De familie Posthuma woont vanaf 1951 in het koetshuis. De heer Posthuma regelt de zaken in de weverij in het landhuis. De nu 80 jarige mevrouw Posthuma haalt samen met haar dochter Erna Romeijn, die in 1953 in dat koetshuis geboren is, herinneringen op:
De heer Posthuma werkte al voor de weverij in de Heemskerklaan. Mevrouw Posthuma komt uit Hengelo en ze trouwen in 1950, waarna ze in het koetshuis gaan wonen. Het was een heel groot en luxe huis met grote grasvelden rondom het landhuis en het koetshuis. De oranjerie langs de Daalhuizerweg was inmiddels verdwenen. De aangelegde tuin was in een bosgebied veranderd. Het gebied was ideaal voor kinderen om te spelen; het was leuk om speelgoed over het hek bij de vijver te gooien, dat rolde dan mooi naar beneden. Bij mooi weer zat in de middagpauze het personeel van de weverij op het grote grasveld.
Als de weverij failliet gaat moet de familie Posthuma het koetshuis verlaten.
Het verhuisbedrijf van Heusden, Pullen & Keuken gaat er vanaf november 1953 gebruik van maken. Het gezin van Heusden gaat aan de voorkant in het westelijk deel van het koetshuis wonen. Het middendeel met de stenenvloer met putten, waar vroeger de koetsen stonden en gewassen werden, wordt gebruikt voor de vrachtauto’s en het maken van de houten kisten. Deze op maat gemaakte kisten worden gebruikt voor tramsport van huisraad bij een emigratie. Het achterdeel aan de oostzijde van het koetshuis, de vroegere paardenstallen waarvan de ruiven nog aanwezig zijn, wordt verhuurd aan het autoreparatiebedrijf van dhr. Wichards.

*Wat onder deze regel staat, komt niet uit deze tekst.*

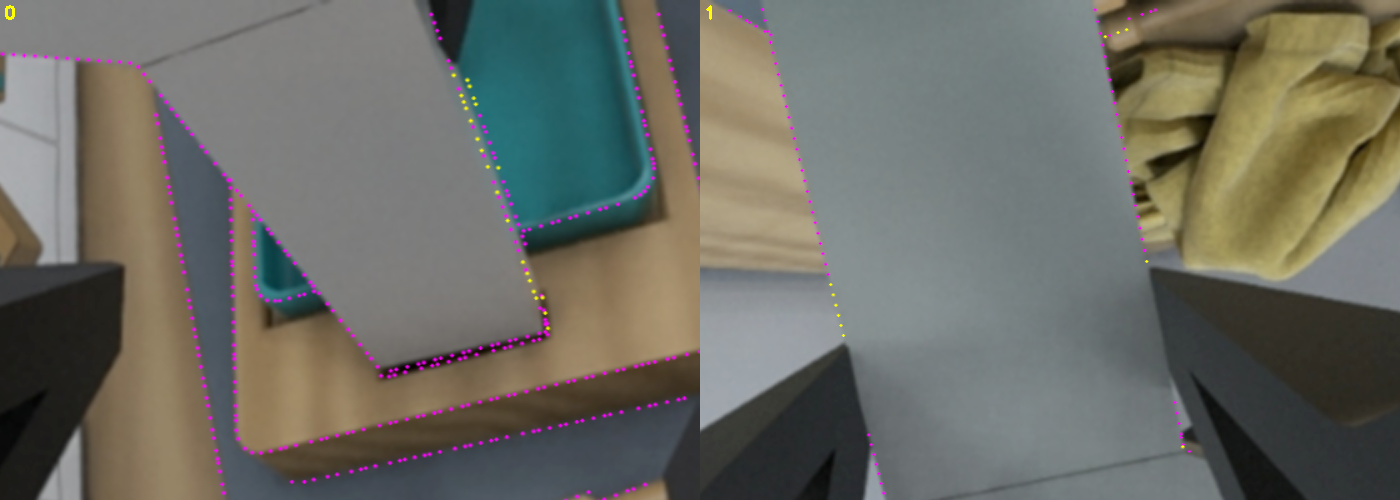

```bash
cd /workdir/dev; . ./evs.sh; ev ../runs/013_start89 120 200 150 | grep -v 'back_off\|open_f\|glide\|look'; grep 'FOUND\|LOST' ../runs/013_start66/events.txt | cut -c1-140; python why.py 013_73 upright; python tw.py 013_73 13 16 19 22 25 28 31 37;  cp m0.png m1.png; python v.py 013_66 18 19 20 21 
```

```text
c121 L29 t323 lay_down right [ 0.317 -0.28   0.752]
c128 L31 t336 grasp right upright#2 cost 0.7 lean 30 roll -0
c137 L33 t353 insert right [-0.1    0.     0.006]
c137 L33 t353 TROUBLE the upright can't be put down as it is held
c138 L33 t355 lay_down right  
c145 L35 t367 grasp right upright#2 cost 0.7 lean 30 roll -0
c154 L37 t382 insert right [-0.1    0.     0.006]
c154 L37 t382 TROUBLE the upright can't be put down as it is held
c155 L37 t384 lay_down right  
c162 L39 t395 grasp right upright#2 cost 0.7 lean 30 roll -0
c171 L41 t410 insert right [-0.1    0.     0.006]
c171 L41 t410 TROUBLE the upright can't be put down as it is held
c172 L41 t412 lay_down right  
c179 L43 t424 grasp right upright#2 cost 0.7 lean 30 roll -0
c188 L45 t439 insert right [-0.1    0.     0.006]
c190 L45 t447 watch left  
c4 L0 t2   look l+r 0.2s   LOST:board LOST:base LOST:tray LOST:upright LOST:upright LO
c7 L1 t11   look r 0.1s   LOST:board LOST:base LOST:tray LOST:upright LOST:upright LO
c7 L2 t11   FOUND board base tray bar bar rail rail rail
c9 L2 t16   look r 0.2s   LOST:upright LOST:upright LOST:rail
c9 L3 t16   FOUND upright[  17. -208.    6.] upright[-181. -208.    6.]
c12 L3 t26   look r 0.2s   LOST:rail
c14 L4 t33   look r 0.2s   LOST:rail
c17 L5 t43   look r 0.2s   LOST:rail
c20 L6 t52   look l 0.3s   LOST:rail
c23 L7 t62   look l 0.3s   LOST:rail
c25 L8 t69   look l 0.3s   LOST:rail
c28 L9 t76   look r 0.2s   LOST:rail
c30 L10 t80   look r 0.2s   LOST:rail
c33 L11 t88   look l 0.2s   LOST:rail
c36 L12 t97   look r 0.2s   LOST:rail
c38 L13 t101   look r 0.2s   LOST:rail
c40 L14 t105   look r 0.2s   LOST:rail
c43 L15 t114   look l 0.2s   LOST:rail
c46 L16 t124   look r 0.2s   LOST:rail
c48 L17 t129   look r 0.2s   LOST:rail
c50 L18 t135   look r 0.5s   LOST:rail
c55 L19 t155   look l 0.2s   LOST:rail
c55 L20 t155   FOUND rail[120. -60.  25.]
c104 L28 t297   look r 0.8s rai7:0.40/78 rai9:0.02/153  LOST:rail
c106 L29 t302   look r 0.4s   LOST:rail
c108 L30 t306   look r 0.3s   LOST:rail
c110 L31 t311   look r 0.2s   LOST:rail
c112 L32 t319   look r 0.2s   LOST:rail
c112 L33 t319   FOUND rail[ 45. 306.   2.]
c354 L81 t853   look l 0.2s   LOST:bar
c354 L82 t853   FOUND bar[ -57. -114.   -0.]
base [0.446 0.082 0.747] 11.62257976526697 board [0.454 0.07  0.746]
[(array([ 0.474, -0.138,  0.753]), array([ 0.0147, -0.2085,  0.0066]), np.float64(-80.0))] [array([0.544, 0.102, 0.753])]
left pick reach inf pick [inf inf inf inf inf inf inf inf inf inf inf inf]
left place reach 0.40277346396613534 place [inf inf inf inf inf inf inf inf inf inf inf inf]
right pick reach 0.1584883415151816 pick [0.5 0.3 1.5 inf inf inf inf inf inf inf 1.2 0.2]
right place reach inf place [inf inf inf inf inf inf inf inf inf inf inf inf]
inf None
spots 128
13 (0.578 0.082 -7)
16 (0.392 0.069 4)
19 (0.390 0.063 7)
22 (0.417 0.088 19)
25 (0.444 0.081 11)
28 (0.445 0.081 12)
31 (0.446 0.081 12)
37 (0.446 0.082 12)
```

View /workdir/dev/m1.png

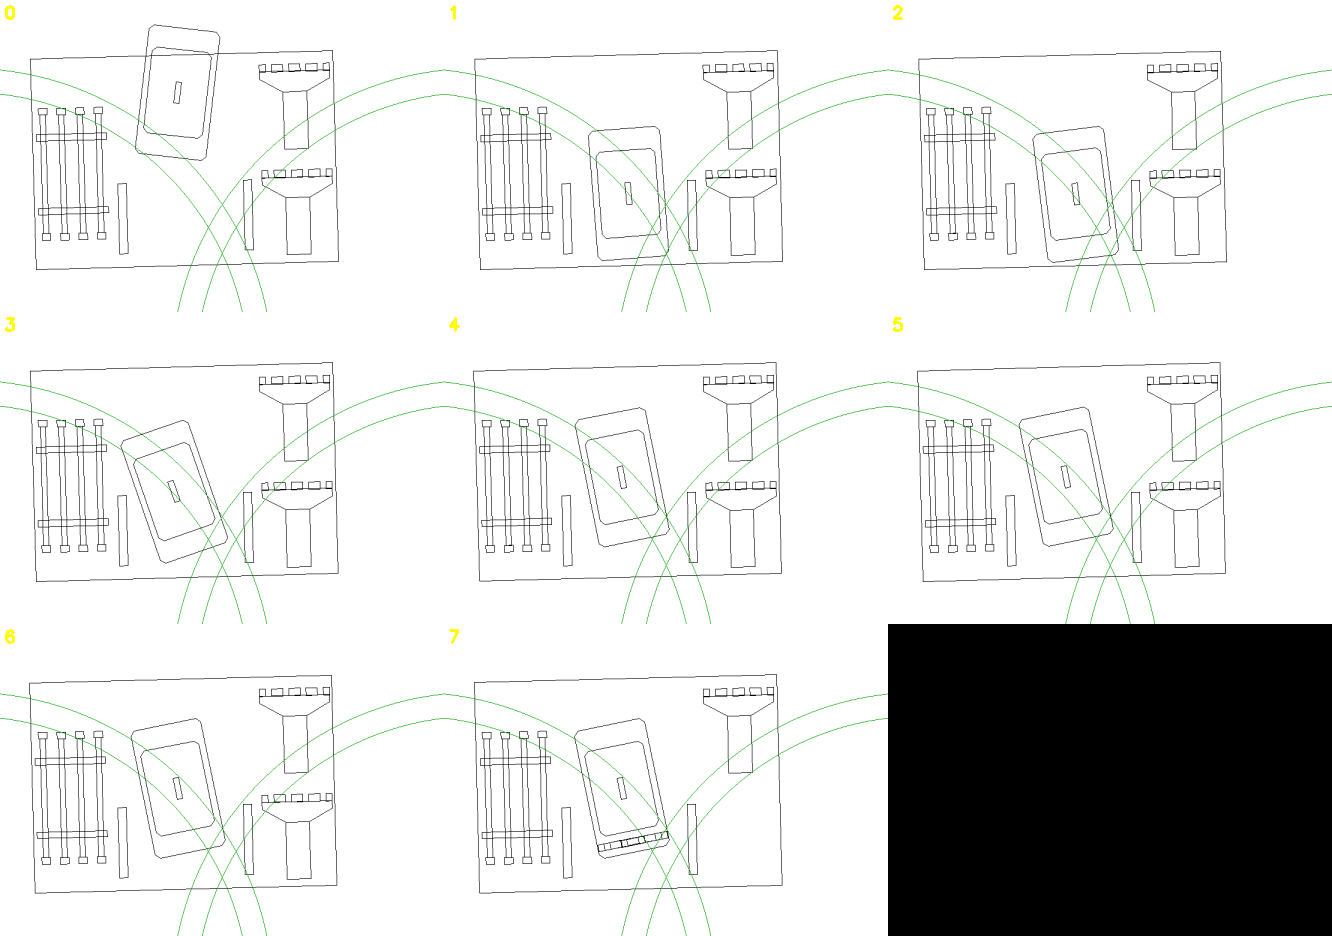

De muren van het koetshuis zijn van steen en de dakopbouw is van hout: “een schip van hout”. Vanwege het brandgevaar zit de familie klaar om bij onraad te vluchten.
Via de achteringang kon je heel makkelijk de Beethovenlaan bereiken. Aan de voorzijde ligt het pad dat langs het landhuis naar de uitgang op de hoek van de Arnhemsestraatweg leidt. De heer van Heusden had een speciale sneeuwschuiver gemaakt die voor op een bestelauto gemonteerd kon worden om het toegangspad begaanbaar te maken.
Het grote grasveld tussen het koetshuis en de vijver wordt verhuurd aan boer Cremer, die er paarden en koeien laat weiden.
In de winter werd er op de vijver geschaatst. Als moeder van Heusden de lichtjes in de boom aandeed, had ze chocolademelk en thee klaar.
In het landhuis vestigt zich vanaf 1954 “RWF Lederwaren” van de heren ’t Riet, Wegkamp en Fisher. Er worden voornamelijk damestassen gemaakt. Rond 1960 vertrekt de heer ’t Riet, en begint een eigen bedrijf “Forty Four”, eerst in Arnhem, later op de Nordlaan in Velp. Op Daalhuizen blijft de firma “Princes” van Wegkamp en Fisher achter, en legt zich toe op meer populaire producten zoals boodschappentassen.
Begin 60er jaren komt het eigendom van het gebied met het landhuis en het koetshuis in handen van de heren Verboon ten behoeve van de Cooperatieve Verzorgingsflat Daalhuizen 96A . Dit project gaat niet door en wordt de Staat de eigenaar. Er gaan wel allerlei geruchten over een bestemming en invulling van het terrein en de bebouwing. Het wordt ook nog gebruikt als stalling voor paarden. Maar in 1966 worden het landhuis en het koetshuis gesloopt, en wordt op het gebied later een park aangelegd.